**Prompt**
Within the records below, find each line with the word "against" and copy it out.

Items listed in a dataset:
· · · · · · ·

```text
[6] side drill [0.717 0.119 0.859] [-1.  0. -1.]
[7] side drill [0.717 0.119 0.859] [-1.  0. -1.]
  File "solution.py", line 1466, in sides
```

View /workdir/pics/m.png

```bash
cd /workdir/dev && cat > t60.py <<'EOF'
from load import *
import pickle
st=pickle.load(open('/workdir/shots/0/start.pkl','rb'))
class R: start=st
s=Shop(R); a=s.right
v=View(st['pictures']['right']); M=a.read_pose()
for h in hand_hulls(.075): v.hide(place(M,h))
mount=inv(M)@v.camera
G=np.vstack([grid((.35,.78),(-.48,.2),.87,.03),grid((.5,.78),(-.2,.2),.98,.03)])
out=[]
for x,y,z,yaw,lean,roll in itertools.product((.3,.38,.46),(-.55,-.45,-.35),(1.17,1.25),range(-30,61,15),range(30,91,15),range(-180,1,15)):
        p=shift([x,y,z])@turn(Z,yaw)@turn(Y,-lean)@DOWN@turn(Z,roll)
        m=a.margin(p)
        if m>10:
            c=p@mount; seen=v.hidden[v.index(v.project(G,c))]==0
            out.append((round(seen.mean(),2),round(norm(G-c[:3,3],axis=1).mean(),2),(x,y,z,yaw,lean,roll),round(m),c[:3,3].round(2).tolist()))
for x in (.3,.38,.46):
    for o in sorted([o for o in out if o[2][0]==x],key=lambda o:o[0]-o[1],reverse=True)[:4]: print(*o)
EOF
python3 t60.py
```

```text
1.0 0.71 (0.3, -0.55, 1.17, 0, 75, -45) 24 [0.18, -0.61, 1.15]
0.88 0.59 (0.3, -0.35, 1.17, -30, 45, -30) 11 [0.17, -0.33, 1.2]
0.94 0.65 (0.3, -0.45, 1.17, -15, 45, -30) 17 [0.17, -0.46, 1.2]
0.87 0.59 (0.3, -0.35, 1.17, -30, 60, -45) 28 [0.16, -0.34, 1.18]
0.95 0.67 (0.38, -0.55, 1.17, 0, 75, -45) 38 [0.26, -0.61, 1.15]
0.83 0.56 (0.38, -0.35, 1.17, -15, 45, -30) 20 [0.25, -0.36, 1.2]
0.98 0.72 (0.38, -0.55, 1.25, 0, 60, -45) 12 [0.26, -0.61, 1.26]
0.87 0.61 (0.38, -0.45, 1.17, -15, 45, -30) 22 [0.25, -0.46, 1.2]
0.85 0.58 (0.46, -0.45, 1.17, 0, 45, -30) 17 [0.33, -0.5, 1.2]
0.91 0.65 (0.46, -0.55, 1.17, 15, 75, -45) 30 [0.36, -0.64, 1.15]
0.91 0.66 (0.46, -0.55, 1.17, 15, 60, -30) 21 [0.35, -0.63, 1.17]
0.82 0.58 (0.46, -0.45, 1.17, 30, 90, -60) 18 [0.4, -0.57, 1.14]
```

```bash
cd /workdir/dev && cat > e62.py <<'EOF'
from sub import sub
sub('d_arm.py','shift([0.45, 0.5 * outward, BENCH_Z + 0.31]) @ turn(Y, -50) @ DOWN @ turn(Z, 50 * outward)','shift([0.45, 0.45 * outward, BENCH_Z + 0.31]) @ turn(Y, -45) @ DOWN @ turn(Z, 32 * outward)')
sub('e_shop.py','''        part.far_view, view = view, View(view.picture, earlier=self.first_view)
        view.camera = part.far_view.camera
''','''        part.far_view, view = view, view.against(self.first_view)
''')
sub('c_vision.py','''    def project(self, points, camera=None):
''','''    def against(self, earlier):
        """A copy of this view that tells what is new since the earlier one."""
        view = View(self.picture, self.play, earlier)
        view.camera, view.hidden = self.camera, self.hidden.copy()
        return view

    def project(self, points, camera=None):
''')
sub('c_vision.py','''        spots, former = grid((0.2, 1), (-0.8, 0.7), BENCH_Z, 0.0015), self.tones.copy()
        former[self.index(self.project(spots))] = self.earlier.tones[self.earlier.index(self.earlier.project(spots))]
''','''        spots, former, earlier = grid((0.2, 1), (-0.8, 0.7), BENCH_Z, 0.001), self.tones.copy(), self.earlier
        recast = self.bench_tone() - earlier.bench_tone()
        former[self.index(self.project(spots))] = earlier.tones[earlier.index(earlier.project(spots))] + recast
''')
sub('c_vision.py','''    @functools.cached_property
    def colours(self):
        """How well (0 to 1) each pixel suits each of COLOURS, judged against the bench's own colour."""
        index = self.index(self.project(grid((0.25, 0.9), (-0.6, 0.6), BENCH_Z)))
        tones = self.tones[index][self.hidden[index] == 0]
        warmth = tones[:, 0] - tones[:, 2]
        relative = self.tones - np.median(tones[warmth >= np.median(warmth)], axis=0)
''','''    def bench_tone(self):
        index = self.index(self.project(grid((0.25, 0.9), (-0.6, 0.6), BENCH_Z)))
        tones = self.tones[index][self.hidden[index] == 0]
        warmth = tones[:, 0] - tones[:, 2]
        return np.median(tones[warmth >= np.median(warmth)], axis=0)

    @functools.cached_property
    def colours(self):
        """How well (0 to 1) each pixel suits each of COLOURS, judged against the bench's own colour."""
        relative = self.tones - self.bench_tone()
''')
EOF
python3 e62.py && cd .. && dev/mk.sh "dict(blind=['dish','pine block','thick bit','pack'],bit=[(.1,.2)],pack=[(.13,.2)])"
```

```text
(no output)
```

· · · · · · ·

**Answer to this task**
''','''        part.far_view, view = view, view.against(self.first_view)
''','''    def against(self, earlier):
        """How well (0 to 1) each pixel suits each of COLOURS, judged against the bench's own colour."""
        """How well (0 to 1) each pixel suits each of COLOURS, judged against the bench's own colour."""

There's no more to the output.